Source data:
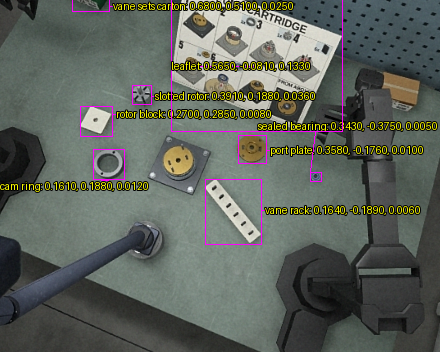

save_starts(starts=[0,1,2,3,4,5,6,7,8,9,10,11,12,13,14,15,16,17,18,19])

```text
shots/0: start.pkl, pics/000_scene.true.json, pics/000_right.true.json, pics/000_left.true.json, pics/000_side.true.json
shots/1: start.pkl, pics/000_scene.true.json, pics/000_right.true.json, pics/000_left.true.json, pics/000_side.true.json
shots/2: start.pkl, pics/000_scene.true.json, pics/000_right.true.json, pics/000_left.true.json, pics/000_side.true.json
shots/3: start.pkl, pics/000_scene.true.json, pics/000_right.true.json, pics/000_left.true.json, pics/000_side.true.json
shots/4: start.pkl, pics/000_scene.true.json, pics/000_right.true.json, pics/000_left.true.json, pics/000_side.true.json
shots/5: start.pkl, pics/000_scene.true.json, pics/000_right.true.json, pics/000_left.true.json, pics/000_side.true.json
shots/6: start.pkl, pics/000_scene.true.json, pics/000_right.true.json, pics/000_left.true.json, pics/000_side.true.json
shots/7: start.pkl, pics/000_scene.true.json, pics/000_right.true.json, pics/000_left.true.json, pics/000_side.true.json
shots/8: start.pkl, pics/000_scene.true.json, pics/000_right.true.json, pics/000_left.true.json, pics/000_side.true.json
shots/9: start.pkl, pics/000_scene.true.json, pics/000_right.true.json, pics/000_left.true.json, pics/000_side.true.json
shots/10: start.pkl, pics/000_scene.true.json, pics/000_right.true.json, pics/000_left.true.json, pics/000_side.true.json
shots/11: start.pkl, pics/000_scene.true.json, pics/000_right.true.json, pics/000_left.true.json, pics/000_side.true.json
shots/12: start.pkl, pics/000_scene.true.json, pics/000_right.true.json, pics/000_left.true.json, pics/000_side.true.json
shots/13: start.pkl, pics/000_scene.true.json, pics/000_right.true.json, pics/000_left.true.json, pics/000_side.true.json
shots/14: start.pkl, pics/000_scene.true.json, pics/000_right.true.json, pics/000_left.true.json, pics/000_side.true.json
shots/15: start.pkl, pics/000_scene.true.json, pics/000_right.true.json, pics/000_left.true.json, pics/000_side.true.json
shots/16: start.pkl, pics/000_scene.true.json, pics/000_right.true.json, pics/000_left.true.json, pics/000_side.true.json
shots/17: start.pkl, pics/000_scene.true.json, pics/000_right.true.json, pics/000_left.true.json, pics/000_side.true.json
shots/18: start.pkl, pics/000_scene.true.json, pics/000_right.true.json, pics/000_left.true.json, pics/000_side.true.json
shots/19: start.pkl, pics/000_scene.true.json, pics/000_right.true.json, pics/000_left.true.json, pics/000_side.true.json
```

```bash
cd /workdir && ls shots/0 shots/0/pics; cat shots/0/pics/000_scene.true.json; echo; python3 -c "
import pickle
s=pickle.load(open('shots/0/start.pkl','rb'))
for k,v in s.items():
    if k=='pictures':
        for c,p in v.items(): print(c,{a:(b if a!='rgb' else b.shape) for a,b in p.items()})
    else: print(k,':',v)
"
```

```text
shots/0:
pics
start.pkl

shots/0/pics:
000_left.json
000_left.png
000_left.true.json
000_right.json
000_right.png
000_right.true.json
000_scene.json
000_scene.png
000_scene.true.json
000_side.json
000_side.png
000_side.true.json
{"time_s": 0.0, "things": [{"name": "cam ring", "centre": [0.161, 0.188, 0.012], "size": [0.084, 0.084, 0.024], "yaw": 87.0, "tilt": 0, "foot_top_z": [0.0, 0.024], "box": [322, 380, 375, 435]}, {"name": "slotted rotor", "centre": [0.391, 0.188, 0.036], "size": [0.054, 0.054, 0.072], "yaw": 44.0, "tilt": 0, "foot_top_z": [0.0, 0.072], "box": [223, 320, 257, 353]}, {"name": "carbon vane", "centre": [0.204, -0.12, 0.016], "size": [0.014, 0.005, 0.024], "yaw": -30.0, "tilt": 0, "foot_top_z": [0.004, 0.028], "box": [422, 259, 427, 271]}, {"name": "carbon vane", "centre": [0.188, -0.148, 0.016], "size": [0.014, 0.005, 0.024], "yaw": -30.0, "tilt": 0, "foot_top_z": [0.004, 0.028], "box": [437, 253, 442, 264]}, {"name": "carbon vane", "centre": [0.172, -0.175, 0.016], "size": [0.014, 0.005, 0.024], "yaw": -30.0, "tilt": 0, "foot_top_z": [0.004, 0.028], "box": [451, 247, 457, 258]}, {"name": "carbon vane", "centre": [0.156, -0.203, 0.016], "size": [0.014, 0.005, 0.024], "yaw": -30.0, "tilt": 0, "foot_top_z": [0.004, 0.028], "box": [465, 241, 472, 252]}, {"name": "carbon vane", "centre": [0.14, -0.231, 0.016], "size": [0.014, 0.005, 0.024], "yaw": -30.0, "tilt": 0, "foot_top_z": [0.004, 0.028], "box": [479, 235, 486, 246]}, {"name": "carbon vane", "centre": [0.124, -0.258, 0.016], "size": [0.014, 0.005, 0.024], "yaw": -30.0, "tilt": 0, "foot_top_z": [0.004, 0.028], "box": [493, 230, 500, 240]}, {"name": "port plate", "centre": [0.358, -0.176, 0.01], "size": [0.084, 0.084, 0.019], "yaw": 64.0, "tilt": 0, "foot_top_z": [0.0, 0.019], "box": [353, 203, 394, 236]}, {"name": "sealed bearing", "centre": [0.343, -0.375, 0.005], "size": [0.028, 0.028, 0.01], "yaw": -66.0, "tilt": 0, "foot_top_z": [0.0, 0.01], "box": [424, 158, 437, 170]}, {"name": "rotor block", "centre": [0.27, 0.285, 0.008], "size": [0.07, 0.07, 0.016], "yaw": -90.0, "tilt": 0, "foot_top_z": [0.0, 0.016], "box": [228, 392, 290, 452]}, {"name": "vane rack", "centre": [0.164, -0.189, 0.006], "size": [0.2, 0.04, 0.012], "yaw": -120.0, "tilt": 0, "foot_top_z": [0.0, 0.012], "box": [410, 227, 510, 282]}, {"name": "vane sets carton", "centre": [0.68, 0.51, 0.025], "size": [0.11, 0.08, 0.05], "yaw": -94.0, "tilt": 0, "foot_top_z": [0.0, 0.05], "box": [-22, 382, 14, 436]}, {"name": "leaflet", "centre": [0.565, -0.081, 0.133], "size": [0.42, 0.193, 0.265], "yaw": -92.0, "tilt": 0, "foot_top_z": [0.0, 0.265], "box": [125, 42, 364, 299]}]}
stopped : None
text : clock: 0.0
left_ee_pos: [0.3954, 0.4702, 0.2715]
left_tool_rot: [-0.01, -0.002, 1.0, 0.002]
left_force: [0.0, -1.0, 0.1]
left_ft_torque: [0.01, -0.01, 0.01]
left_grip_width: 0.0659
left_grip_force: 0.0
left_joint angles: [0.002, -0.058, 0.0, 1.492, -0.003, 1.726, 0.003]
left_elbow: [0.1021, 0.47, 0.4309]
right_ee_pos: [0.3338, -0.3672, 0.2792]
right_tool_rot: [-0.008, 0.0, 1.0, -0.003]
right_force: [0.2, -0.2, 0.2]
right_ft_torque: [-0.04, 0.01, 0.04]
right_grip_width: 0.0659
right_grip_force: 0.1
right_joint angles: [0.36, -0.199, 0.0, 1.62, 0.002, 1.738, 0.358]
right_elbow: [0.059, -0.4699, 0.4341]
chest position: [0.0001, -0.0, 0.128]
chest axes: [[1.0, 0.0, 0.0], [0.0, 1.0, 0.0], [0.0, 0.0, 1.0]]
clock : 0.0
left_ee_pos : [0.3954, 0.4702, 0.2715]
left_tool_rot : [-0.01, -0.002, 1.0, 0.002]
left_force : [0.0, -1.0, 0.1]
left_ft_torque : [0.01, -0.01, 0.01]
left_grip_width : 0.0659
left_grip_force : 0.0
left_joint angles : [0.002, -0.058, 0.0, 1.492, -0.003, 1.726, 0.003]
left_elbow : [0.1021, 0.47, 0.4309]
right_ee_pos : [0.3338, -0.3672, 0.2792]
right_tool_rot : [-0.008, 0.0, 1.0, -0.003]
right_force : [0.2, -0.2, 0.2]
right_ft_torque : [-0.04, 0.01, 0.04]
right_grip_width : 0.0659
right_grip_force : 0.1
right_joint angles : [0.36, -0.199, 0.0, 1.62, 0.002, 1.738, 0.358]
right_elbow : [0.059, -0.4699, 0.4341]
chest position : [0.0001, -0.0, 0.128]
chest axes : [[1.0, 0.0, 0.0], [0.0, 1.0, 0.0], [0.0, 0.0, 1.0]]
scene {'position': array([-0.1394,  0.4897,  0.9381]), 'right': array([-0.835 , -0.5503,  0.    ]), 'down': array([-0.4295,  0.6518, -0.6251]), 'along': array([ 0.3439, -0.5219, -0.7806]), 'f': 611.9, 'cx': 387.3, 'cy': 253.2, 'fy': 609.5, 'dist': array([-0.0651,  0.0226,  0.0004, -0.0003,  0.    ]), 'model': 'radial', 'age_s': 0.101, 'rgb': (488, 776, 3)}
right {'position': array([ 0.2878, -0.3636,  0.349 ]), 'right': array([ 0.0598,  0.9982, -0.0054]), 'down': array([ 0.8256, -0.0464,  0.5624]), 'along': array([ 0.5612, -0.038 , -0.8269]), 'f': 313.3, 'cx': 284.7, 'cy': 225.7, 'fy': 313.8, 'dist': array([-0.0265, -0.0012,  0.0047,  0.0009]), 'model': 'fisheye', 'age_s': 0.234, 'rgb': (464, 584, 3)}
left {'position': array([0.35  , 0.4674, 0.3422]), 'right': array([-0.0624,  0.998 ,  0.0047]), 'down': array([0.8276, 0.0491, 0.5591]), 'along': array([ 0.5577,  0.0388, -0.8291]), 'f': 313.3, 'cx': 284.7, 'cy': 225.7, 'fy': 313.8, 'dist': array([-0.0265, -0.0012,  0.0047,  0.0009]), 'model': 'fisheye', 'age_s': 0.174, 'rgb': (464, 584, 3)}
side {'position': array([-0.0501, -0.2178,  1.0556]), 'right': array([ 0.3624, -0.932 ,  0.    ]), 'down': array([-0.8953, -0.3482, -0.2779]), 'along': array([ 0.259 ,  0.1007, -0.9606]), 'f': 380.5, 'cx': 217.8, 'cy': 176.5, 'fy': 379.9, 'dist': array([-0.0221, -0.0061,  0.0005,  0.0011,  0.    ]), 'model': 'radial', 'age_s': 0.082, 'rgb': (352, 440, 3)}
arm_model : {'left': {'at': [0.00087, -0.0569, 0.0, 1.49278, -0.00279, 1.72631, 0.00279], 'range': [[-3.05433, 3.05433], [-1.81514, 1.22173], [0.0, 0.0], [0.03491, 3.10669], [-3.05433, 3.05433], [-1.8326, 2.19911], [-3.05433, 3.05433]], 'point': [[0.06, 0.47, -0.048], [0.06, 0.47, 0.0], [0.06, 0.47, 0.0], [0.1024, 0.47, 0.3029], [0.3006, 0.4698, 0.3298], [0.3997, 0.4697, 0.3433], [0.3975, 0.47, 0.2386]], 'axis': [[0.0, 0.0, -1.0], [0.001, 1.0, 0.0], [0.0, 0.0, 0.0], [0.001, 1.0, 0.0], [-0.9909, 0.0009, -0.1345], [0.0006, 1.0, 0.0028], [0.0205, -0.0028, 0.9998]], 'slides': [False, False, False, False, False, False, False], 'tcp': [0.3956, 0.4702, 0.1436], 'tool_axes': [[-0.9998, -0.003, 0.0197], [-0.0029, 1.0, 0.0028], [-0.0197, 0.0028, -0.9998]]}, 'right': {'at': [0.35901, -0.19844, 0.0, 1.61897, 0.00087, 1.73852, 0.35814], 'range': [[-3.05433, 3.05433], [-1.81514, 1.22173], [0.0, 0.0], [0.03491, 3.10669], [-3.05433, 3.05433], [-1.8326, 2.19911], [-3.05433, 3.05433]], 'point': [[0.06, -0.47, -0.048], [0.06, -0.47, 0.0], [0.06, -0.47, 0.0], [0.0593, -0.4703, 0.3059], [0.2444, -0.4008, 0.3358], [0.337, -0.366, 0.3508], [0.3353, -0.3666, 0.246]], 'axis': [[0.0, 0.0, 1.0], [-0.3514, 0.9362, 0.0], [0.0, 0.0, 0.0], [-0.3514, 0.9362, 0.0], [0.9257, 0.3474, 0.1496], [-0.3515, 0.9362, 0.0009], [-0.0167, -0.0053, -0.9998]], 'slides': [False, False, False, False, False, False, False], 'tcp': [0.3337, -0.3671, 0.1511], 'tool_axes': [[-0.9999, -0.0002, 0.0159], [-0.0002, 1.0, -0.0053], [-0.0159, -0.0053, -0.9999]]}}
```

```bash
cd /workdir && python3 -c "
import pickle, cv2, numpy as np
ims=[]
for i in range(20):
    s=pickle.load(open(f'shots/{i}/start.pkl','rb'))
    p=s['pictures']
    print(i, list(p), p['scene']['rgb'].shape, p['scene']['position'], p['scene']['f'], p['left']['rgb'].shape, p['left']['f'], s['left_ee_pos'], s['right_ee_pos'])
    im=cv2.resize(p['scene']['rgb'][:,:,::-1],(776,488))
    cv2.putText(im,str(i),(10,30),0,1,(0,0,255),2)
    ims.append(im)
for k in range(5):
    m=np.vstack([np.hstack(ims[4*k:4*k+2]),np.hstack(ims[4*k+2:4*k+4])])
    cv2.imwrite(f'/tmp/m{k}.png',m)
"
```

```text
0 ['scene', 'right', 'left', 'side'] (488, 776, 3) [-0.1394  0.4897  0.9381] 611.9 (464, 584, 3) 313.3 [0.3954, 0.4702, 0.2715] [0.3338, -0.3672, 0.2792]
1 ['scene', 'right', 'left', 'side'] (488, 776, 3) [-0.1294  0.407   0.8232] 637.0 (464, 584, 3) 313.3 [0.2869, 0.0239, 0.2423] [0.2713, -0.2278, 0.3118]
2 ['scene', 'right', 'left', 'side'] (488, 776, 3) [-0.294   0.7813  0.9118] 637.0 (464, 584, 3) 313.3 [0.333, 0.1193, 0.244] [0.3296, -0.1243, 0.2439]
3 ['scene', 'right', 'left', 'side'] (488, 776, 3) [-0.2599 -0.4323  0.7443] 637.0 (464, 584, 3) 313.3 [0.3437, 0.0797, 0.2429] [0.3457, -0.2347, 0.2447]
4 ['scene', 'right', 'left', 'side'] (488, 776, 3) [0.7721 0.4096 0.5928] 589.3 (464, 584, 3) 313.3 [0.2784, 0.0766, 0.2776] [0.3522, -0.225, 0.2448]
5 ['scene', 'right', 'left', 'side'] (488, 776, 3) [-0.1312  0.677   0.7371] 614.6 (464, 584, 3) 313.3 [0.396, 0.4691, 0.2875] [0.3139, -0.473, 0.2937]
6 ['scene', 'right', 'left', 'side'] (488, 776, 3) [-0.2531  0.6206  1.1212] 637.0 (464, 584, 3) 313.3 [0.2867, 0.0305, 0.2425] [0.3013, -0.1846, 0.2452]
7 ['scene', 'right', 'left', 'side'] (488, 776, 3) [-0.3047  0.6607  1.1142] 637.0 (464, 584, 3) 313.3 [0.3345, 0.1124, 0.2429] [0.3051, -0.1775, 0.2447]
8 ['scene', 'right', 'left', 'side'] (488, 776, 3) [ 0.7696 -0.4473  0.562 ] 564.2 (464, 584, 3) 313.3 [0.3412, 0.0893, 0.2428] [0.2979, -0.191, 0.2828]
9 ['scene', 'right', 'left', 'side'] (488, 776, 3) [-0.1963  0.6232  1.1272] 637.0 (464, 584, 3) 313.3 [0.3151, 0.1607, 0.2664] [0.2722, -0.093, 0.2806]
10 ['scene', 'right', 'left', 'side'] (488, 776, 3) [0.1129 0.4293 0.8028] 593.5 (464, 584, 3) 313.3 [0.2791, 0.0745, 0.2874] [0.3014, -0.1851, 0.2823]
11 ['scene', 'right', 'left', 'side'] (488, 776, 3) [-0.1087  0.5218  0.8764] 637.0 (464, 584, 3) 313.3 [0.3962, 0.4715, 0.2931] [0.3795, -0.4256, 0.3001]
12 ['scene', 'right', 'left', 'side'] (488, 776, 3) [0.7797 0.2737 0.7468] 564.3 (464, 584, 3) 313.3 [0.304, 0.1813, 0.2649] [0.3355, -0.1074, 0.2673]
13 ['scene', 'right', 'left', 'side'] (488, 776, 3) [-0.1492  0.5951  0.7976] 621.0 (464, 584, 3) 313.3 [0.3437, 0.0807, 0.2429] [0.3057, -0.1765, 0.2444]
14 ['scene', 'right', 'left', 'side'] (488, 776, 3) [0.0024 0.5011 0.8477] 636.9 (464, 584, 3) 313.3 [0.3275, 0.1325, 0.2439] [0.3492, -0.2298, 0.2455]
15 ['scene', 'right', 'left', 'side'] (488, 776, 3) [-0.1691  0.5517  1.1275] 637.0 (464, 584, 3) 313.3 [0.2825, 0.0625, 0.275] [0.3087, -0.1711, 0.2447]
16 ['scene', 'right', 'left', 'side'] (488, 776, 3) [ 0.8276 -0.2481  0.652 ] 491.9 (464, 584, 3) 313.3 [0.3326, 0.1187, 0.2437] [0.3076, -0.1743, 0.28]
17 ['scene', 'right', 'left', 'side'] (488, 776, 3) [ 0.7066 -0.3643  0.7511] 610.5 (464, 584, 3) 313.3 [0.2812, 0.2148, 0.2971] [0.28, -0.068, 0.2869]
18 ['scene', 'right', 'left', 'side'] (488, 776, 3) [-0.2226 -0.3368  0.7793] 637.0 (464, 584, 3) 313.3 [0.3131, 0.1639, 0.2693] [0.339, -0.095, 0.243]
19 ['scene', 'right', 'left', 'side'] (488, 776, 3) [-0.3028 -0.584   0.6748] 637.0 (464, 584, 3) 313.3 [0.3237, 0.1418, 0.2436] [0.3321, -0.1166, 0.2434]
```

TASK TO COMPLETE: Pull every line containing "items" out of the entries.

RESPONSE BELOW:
for k,v in s.items():
        for c,p in v.items(): print(c,{a:(b if a!='rgb' else b.shape) for a,b in p.items()})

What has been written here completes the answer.